This post is part of the Reporter's Notebook blog.
I found the Salad Robot. Her name is Sally.
I spent half of the just-concluded NRA Show in Chicago tracking down the one robotic food assistant that I hadn’t yet seen.
The French Fry Robot, with its animated eyes and wistful leer, was around last year. The Donut Robot had been hinted at before. But it was the Salad Robot I really wanted to meet.
Salad Robot is a prototype that will be available by the end of year. Created by Casabots, a company founded two years ago in San Jose, Calif., the Salad Robot occupies a 28-inch-square footprint and stands 35 inches high.
It was displayed in the NRA Show’s Startup Alley, after making a belated arrival because of the one unit’s debutante event at a technology show in Austin, Texas.
Sally is basically a mechanical refrigerator with computerized touchscreen controls. And part of her role is tailored toward food safety.
“Do you know 20 percent to 50 percent of people don't always wash their hands after using a restroom?” asked Deepak Sekar, founder and CEO of Casabots. "Imagine these people touching a salad bar. It was clear the world needed a hygienic, low-space, low-maintenance alternative to today's salad bars.”

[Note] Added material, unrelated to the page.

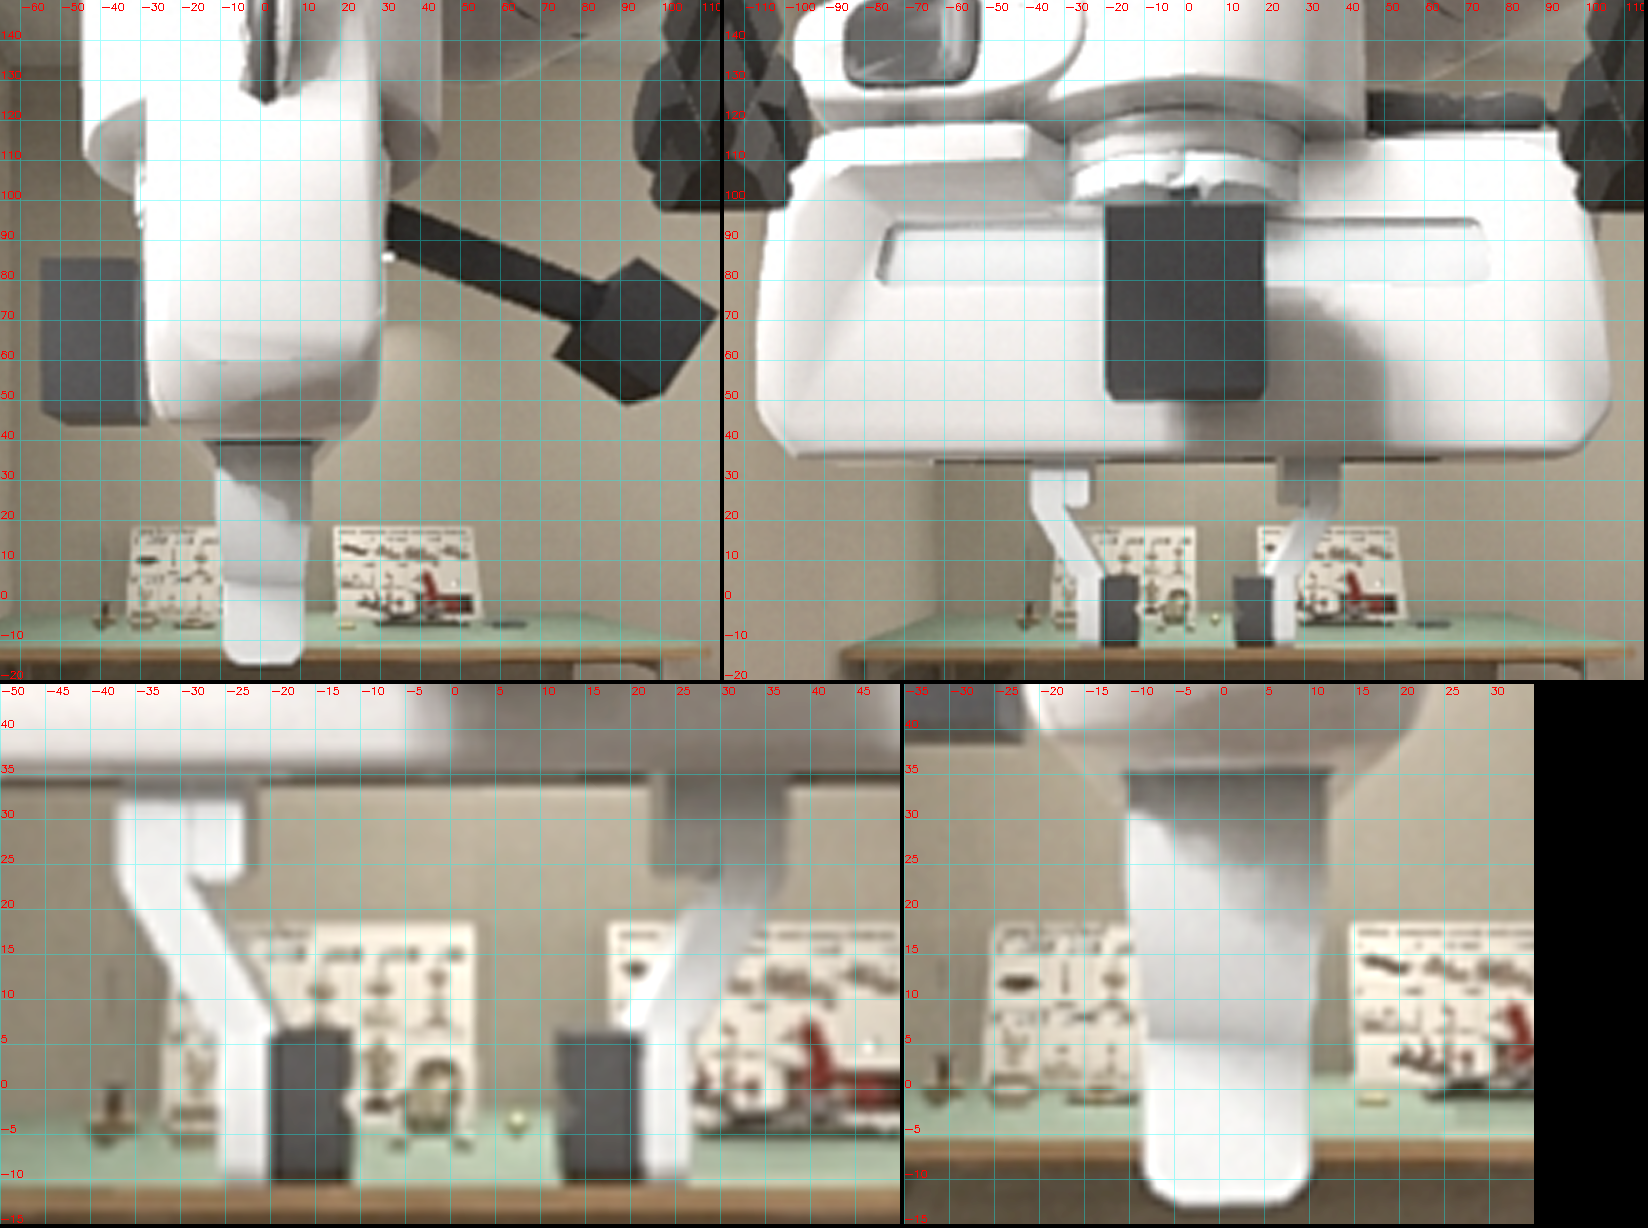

Carole Ergas, Casabots senior director of business development, said the company has drawn interest from restaurants, hotels, foodservice management companies, company-run cafeterias, universities, arenas, hospitals, airports, groceries and convenience stores.
“The appeal is convenience,” Ergas said, as well as calorie and nutritional information that is calculated for programmed salads as well as customized versions.
Casabots is also looking at other cuisines, such as Mexican-inspired burritos and Asian food.
The company has not yet finalized a price point for Sally yet, Ergas said.